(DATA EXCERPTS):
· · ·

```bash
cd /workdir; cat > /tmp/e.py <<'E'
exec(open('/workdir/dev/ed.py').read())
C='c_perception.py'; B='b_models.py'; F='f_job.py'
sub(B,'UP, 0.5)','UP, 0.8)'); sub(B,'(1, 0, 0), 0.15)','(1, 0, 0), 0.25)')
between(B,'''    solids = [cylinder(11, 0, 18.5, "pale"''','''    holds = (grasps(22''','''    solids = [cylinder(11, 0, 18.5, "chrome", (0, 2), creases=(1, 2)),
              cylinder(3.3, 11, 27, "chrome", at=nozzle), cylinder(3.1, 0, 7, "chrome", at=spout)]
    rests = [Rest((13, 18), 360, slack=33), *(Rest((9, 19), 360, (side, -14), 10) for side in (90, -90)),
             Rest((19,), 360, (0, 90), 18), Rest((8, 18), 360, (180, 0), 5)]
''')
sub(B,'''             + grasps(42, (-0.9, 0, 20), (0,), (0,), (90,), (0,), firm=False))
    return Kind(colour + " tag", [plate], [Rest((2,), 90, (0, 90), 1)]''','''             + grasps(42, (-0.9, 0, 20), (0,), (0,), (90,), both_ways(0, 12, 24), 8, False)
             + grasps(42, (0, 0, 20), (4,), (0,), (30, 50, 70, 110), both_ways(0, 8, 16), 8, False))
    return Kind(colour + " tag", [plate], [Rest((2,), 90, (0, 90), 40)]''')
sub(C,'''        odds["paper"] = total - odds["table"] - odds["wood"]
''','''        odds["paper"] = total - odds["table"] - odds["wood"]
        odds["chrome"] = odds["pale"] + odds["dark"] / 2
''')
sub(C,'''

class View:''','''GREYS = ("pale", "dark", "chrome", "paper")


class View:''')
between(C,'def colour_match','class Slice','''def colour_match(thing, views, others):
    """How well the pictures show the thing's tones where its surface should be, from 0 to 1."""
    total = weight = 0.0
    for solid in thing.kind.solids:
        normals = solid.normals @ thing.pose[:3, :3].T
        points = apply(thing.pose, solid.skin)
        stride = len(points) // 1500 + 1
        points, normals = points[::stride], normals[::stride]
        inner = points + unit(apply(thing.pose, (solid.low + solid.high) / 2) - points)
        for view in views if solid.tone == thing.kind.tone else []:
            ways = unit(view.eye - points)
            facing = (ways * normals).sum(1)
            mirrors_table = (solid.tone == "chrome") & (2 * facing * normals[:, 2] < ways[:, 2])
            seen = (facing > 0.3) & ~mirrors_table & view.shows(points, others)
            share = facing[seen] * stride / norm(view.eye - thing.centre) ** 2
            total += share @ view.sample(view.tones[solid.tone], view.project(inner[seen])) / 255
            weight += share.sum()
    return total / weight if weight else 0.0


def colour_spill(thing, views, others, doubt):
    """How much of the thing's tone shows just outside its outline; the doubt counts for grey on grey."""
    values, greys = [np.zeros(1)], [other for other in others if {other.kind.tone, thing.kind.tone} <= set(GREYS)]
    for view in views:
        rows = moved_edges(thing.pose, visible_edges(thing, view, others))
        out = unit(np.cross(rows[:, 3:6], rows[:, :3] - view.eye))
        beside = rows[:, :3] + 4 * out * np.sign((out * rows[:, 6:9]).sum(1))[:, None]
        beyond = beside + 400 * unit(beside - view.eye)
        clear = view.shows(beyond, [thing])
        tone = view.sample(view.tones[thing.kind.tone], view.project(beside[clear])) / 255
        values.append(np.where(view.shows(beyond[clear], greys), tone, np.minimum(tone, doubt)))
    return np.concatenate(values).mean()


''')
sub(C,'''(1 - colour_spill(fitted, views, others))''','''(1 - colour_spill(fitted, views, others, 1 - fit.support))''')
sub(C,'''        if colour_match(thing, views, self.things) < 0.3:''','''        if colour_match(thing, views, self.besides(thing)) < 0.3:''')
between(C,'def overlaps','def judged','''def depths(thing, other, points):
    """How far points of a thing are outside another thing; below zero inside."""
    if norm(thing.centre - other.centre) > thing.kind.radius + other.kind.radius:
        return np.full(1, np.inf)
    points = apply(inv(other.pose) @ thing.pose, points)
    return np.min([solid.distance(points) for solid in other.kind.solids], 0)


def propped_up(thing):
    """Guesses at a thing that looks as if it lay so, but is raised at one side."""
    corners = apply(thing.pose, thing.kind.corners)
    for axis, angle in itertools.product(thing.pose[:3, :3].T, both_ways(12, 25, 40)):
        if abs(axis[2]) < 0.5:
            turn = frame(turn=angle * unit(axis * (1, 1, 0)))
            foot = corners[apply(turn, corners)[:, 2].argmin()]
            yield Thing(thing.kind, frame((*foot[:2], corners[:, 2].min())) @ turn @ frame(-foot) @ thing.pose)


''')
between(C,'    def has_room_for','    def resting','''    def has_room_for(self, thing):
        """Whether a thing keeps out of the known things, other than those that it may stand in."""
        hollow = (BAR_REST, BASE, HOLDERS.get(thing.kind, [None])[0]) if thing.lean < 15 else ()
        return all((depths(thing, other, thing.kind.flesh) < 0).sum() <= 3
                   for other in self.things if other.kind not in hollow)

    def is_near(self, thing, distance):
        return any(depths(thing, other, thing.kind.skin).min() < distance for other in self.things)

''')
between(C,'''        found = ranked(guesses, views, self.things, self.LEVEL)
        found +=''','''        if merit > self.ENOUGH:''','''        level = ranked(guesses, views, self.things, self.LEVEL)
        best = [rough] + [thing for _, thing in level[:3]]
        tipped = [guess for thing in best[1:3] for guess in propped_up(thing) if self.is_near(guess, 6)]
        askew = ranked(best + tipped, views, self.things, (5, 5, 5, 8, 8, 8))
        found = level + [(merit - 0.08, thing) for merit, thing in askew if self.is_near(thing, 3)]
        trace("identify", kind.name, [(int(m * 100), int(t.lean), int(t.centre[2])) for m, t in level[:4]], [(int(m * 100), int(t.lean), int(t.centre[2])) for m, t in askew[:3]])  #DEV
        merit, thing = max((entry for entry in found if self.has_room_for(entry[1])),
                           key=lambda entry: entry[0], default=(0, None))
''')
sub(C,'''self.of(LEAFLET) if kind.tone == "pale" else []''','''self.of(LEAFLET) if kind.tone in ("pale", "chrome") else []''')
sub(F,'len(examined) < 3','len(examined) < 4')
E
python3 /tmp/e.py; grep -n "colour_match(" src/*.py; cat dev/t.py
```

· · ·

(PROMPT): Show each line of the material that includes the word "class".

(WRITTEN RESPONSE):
class View:''','''GREYS = ("pale", "dark", "chrome", "paper")
class View:''')
between(C,'def colour_match','class Slice','''def colour_match(thing, views, others):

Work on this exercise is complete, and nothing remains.